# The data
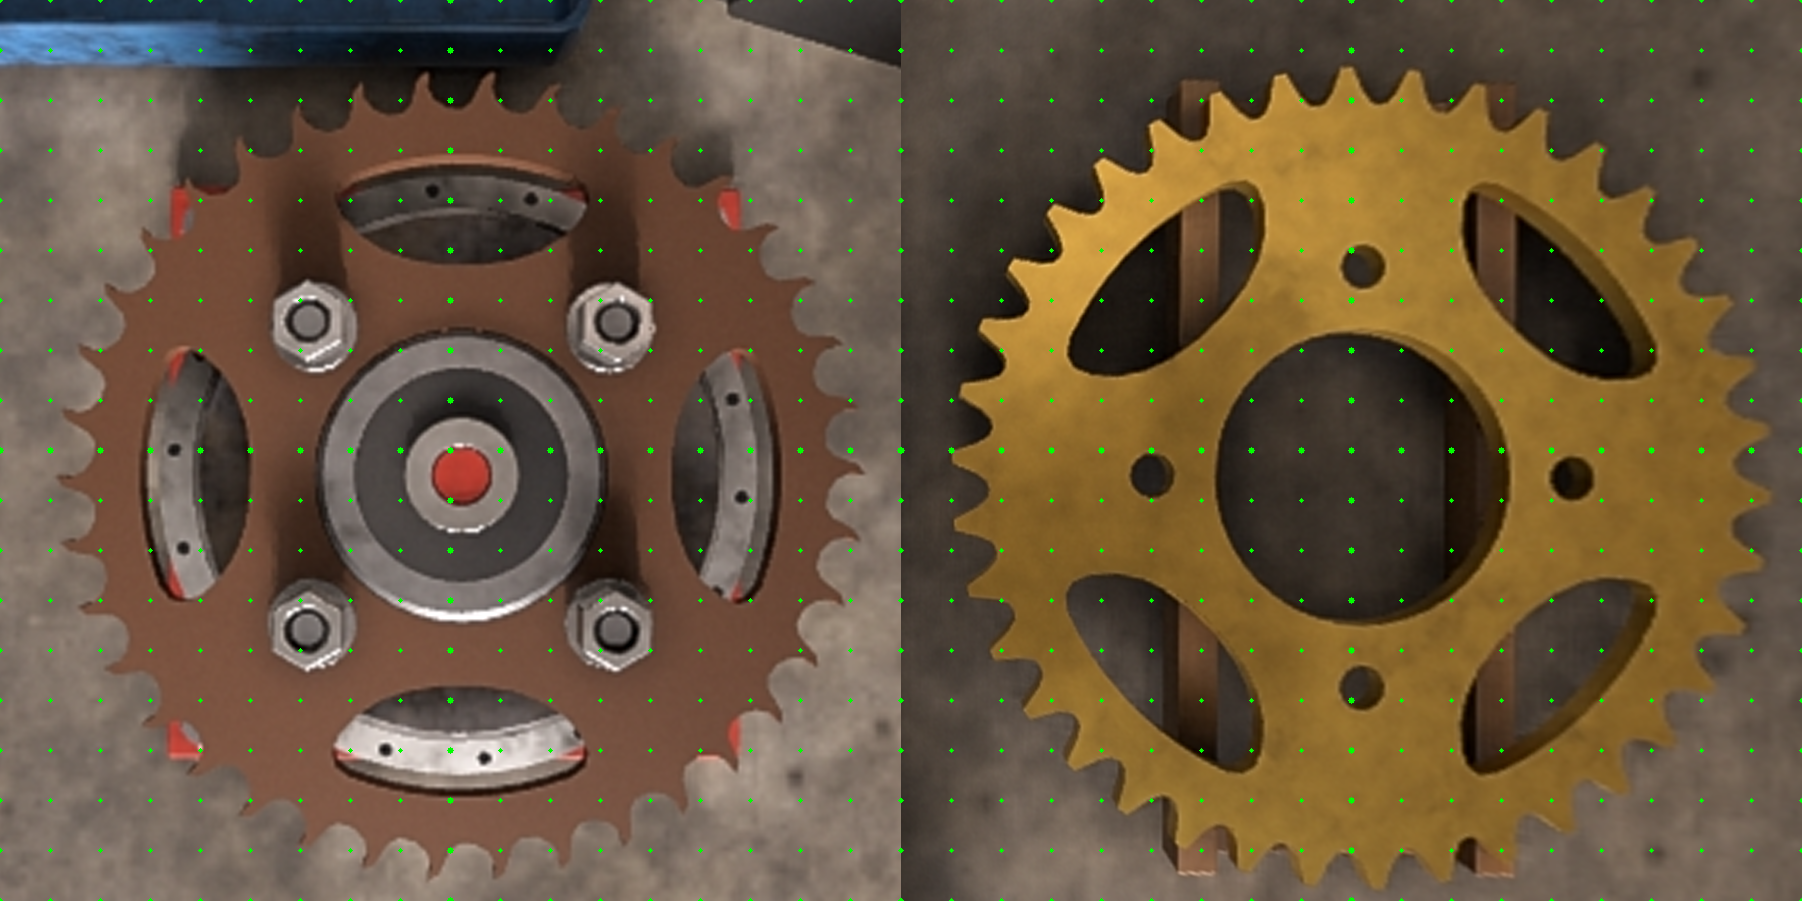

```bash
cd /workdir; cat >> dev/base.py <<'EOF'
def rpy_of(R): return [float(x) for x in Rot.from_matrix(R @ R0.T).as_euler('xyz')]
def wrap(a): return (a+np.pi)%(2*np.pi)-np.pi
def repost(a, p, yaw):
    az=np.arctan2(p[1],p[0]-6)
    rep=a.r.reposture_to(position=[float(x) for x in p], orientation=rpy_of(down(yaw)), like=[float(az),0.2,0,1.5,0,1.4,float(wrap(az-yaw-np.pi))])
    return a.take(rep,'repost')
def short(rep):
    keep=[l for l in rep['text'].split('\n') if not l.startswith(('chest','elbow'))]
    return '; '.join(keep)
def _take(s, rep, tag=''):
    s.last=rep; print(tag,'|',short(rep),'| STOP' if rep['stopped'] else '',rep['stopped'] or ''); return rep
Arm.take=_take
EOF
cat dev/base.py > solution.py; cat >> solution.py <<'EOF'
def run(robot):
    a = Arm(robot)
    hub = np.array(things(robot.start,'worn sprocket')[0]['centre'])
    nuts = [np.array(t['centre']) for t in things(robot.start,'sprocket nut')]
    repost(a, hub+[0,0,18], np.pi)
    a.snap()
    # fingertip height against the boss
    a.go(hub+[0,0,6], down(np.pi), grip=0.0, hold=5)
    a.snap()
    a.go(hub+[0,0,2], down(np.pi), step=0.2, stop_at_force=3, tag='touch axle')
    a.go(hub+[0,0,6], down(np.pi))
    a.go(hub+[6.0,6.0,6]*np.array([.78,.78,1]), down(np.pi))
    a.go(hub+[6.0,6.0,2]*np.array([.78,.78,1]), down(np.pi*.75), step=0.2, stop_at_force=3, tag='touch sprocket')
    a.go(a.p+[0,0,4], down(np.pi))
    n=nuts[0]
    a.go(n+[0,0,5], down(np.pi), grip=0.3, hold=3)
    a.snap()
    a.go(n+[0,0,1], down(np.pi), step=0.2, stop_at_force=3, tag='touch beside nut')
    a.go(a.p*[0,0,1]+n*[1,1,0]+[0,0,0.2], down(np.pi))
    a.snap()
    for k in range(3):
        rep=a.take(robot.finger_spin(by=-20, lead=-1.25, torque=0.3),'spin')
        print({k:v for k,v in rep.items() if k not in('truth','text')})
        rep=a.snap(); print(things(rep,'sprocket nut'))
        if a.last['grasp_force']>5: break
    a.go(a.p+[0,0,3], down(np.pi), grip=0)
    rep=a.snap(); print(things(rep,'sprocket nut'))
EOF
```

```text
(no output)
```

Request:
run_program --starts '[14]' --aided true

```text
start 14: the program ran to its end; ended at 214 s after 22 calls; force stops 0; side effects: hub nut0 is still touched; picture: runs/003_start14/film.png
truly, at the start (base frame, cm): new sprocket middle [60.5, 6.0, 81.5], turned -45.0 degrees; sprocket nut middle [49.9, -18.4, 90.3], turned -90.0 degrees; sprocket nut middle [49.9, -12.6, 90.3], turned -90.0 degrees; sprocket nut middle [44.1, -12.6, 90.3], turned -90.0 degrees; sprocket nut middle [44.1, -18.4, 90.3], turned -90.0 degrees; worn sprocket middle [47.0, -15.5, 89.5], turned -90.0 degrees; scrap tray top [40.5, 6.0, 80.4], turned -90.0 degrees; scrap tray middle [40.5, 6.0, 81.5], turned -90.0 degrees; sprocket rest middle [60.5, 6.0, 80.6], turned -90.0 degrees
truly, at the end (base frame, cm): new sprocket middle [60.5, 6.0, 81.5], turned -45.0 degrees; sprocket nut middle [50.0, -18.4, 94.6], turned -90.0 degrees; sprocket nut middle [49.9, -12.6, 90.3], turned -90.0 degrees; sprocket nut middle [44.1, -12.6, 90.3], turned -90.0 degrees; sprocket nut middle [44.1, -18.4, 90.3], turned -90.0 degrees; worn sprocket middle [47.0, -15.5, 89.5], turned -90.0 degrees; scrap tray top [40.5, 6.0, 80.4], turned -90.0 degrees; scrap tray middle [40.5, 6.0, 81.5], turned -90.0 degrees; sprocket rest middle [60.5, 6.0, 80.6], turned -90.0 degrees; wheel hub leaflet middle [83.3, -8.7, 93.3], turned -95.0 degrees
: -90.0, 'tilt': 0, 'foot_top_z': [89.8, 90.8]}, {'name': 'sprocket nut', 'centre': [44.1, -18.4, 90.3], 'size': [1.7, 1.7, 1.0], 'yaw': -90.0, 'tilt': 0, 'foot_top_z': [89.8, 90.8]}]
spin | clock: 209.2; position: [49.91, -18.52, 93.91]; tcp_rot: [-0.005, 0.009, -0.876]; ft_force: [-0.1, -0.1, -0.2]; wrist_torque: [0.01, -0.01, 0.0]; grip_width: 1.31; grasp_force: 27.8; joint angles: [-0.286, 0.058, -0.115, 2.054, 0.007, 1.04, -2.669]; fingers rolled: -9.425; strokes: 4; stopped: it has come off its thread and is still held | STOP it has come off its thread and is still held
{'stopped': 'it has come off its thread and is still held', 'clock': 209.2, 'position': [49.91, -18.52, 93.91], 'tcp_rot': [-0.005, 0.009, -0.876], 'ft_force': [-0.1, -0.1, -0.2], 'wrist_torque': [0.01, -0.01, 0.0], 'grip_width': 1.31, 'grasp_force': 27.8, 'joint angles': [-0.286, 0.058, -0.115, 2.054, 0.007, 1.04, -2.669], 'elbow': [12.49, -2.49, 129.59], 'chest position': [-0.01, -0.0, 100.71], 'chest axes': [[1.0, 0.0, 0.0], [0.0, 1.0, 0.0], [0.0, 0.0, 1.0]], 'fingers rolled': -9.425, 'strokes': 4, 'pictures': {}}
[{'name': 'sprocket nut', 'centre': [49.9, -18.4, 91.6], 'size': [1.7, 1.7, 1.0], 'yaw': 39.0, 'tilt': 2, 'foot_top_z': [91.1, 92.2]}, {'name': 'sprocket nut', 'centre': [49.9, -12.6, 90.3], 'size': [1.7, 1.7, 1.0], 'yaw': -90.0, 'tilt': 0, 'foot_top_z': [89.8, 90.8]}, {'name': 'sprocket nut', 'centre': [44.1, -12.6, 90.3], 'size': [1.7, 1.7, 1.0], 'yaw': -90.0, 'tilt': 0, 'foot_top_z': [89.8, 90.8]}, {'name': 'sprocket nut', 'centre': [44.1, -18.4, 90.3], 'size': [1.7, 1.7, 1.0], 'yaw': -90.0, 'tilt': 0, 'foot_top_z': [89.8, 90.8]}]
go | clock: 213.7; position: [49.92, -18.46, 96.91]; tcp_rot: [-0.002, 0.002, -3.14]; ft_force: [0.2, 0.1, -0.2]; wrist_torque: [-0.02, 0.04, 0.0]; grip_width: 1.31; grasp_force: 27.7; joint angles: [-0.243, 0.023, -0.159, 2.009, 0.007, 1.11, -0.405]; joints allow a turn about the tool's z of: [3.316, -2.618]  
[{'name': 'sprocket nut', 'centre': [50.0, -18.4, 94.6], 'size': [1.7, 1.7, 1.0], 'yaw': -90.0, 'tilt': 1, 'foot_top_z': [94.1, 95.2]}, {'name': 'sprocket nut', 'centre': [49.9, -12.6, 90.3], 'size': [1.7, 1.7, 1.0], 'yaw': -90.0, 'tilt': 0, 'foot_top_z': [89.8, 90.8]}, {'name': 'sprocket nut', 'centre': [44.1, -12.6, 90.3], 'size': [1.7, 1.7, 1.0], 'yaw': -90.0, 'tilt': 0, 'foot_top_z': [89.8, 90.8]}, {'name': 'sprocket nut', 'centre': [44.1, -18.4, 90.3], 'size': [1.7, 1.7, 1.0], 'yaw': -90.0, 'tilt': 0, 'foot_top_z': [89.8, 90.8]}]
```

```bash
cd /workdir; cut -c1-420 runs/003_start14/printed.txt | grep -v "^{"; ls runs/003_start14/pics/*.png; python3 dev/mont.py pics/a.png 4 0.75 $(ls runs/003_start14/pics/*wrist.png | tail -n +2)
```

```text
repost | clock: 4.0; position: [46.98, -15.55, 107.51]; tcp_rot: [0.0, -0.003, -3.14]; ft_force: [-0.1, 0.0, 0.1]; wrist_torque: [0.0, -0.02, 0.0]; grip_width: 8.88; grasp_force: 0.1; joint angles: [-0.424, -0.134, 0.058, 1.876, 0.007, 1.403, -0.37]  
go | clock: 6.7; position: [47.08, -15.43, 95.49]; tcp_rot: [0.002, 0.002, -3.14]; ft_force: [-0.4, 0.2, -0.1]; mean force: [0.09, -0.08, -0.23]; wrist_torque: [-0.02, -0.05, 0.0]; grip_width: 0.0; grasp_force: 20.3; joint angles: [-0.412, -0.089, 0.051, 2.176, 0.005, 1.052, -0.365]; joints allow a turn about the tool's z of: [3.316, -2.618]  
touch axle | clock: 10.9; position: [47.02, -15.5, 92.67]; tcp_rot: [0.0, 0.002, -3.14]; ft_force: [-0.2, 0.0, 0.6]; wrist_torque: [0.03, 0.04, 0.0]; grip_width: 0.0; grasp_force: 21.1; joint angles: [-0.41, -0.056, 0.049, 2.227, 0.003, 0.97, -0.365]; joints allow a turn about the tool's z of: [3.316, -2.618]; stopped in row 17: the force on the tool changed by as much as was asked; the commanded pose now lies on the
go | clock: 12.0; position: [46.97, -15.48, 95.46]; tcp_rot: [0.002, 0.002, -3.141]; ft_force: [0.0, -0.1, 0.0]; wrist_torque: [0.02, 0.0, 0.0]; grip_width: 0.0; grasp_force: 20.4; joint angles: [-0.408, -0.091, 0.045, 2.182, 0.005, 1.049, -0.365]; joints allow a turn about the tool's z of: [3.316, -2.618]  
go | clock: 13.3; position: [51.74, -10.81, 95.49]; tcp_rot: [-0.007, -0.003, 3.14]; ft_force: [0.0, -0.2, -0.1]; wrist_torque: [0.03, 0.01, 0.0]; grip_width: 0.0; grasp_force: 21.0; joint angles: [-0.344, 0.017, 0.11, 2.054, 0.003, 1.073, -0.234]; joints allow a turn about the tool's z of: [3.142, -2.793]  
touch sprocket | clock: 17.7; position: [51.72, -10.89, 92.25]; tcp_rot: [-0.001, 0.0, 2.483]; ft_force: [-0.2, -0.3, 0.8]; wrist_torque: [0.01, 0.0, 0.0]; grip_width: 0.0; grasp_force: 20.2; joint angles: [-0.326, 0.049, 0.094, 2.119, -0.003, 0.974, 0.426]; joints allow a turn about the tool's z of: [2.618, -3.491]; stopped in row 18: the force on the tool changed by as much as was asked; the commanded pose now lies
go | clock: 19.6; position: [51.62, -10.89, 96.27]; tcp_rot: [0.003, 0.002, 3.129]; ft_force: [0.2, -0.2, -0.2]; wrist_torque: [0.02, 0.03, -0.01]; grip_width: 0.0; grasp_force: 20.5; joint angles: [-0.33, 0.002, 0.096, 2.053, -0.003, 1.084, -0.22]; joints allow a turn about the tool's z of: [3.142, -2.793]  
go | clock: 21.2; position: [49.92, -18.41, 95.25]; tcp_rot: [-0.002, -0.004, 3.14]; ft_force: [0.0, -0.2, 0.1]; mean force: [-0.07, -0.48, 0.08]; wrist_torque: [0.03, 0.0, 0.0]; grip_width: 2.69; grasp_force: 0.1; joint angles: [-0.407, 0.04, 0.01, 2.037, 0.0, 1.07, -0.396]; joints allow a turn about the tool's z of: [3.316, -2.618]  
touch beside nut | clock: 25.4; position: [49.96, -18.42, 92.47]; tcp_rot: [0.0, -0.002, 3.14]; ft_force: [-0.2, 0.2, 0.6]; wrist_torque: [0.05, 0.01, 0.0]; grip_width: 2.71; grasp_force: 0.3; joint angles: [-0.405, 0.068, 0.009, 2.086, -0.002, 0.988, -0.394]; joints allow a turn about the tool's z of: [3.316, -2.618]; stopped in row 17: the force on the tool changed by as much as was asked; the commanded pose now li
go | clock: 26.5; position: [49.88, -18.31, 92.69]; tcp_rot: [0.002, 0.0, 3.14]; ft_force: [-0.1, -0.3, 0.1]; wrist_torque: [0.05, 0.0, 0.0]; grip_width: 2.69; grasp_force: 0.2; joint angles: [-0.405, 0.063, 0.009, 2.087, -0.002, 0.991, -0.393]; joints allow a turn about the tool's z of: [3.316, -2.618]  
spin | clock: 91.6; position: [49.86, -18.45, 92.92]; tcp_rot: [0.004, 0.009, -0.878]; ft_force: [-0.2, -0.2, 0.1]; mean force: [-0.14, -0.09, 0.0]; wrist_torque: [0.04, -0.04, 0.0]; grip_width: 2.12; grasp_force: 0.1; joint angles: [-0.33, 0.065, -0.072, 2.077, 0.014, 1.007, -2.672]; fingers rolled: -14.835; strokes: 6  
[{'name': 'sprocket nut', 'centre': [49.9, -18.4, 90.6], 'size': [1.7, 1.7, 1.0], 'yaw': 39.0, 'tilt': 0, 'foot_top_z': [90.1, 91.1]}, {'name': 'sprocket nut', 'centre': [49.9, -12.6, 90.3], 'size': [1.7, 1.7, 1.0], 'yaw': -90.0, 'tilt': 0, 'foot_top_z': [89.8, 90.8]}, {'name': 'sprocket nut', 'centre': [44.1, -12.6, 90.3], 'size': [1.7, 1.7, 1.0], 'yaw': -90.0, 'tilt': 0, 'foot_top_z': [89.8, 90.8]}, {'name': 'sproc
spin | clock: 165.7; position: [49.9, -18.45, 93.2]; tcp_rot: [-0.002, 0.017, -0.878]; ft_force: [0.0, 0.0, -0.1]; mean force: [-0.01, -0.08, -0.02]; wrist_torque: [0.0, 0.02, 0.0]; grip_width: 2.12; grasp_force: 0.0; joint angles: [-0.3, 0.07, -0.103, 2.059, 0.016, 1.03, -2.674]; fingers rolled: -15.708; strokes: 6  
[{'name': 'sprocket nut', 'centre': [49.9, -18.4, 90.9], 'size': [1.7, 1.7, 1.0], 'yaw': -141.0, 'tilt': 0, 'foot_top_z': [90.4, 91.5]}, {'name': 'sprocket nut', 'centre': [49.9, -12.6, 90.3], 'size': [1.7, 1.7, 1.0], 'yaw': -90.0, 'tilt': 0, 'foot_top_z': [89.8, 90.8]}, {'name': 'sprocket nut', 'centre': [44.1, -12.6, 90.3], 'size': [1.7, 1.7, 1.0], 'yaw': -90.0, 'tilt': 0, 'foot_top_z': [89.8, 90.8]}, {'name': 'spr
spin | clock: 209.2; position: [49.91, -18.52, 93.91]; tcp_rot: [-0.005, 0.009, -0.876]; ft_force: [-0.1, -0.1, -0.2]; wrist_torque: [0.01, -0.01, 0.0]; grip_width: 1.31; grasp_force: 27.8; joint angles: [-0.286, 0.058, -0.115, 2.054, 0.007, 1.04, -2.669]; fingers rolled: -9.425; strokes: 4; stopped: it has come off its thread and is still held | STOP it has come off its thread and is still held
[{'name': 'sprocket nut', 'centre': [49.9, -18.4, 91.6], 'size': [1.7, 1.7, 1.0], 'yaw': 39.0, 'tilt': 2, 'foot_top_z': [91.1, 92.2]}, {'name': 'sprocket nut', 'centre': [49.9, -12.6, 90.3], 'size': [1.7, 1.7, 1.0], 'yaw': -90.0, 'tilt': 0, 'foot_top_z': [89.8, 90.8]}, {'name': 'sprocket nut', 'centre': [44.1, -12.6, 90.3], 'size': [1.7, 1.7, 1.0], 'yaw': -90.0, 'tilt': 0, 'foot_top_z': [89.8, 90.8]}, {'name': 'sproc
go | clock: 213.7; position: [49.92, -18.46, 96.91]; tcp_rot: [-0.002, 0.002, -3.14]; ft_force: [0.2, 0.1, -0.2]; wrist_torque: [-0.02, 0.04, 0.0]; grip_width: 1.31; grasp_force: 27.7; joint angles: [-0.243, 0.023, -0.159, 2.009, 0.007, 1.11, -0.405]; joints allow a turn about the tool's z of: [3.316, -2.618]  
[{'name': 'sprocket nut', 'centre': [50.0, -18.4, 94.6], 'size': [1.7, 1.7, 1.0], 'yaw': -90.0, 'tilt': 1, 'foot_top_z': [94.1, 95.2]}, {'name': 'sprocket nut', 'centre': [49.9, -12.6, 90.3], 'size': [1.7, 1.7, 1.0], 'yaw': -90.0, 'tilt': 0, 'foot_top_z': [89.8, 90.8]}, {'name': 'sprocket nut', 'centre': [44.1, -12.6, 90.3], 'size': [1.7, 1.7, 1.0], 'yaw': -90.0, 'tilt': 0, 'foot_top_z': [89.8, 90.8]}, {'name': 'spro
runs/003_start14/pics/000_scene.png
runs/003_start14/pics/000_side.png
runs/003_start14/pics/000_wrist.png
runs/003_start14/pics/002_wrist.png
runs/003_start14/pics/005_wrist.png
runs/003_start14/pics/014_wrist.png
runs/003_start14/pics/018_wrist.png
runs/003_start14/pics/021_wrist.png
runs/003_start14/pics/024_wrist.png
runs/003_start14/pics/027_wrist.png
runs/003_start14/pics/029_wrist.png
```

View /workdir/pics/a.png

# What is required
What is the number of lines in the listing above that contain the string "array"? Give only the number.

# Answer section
4